Index of Diseases and Injuries Definitions

  • And - The word "and" should be interpreted to mean either "and" or "or" when it appears in a title.
  • Code also note - A "code also" note instructs that two codes may be required to fully describe a condition, but this note does not provide sequencing direction.
  • Code first - Certain conditions have both an underlying etiology and multiple body system manifestations due to the underlying etiology. For such conditions, the ICD-10-CM has a coding convention that requires the underlying condition be sequenced first followed by the manifestation. Wherever such a combination exists, there is a "use additional code" note at the etiology code, and a "code first" note at the manifestation code. These instructional notes indicate the proper sequencing order of the codes, etiology followed by manifestation.
  • Type 1 Excludes Notes - A type 1 Excludes note is a pure excludes note. It means "NOT CODED HERE!" An Excludes1 note indicates that the code excluded should never be used at the same time as the code above the Excludes1 note. An Excludes1 is used when two conditions cannot occur together, such as a congenital form versus an acquired form of the same condition.
  • Type 2 Excludes Notes - A type 2 Excludes note represents "Not included here". An excludes2 note indicates that the condition excluded is not part of the condition represented by the code, but a patient may have both conditions at the same time. When an Excludes2 note appears under a code, it is acceptable to use both the code and the excluded code together, when appropriate.
  • Includes Notes - This note appears immediately under a three character code title to further define, or give examples of, the content of the category.

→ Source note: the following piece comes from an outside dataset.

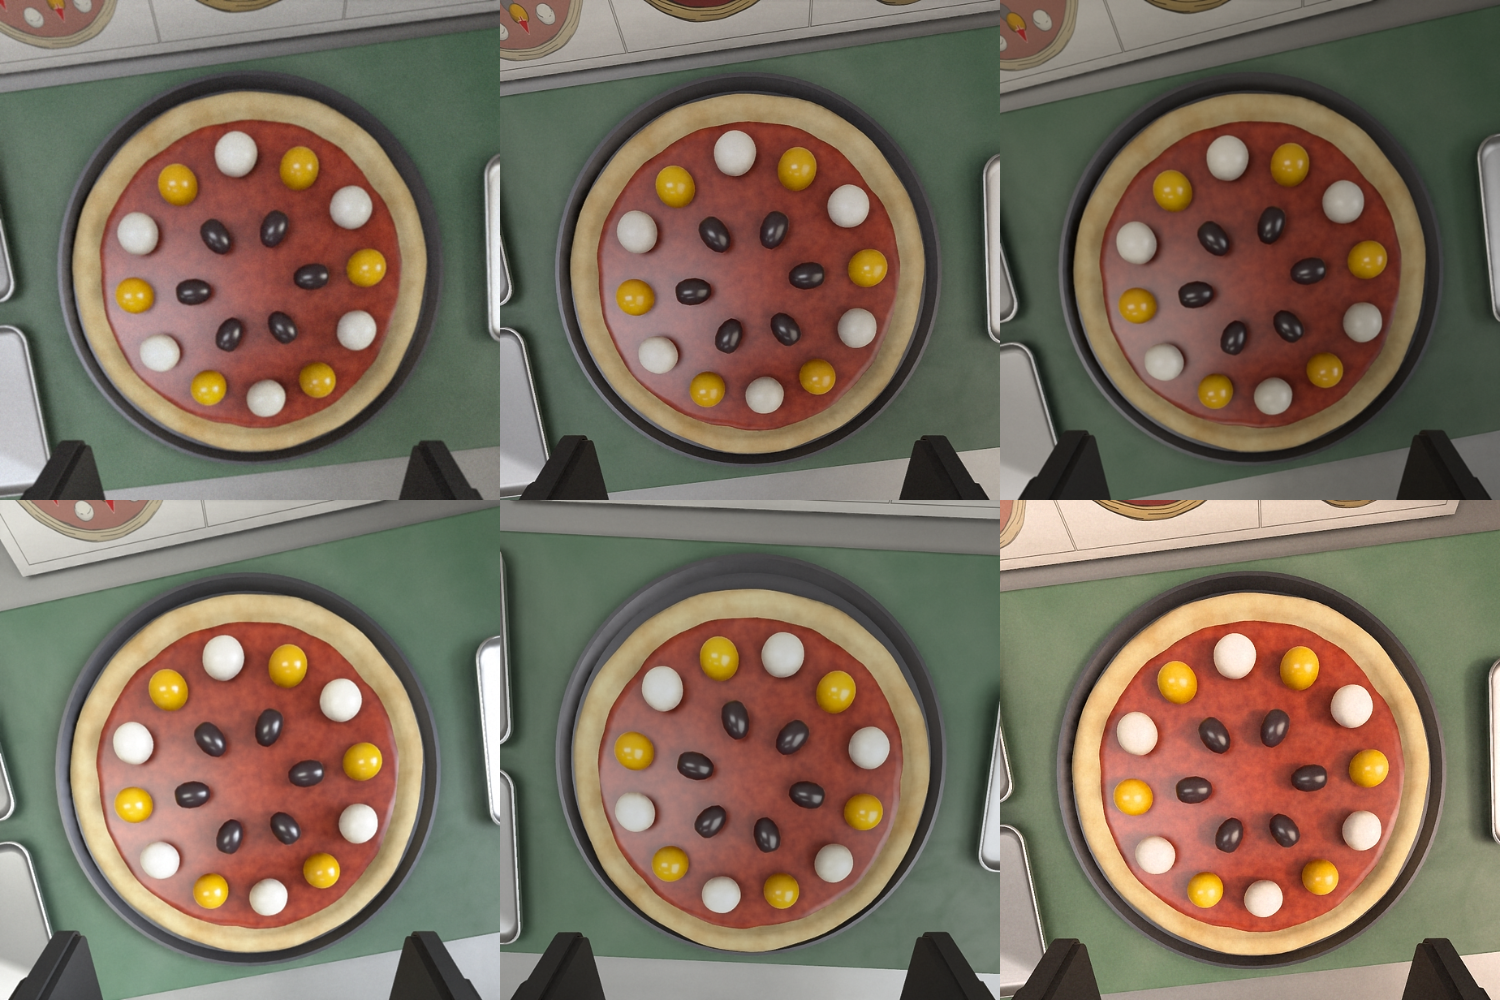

  • Inclusion terms - List of terms is included under some codes. These terms are the conditions for which that code is to be used. The terms may be synonyms of the code title, or, in the case of "other specified" codes, the terms are a list of the various conditions assigned to that code. The inclusion terms are not necessarily exhaustive. Additional terms found only in the Alphabetic Index may also be assigned to a code.
  • NEC "Not elsewhere classifiable" - This abbreviation in the Alphabetic Index represents "other specified". When a specific code is not available for a condition, the Alphabetic Index directs the coder to the "other specified” code in the Tabular List.
  • NOS "Not otherwise specified" - This abbreviation is the equivalent of unspecified.
  • See - The "see" instruction following a main term in the Alphabetic Index indicates that another term should be referenced. It is necessary to go to the main term referenced with the "see" note to locate the correct code.
  • See Also - A "see also" instruction following a main term in the Alphabetic Index instructs that there is another main term that may also be referenced that may provide additional Alphabetic Index entries that may be useful. It is not necessary to follow the "see also" note when the original main term provides the necessary code.
  • 7th Characters - Certain ICD-10-CM categories have applicable 7th characters. The applicable 7th character is required for all codes within the category, or as the notes in the Tabular List instruct. The 7th character must always be the 7th character in the data field. If a code that requires a 7th character is not 6 characters, a placeholder X must be used to fill in the empty characters.
  • With - The word "with" should be interpreted to mean "associated with" or "due to" when it appears in a code title, the Alphabetic Index, or an instructional note in the Tabular List. The word "with" in the Alphabetic Index is sequenced immediately following the main term, not in alphabetical order.

Present on Admission
The Present on Admission (POA) indicator is used for diagnosis codes included in claims involving inpatient admissions to general acute care hospitals. POA indicators must be reported to CMS on each claim to facilitate the grouping of diagnoses codes into the proper Diagnostic Related Groups (DRG). CMS publishes a listing of specific diagnosis codes that are exempt from the POA reporting requirement.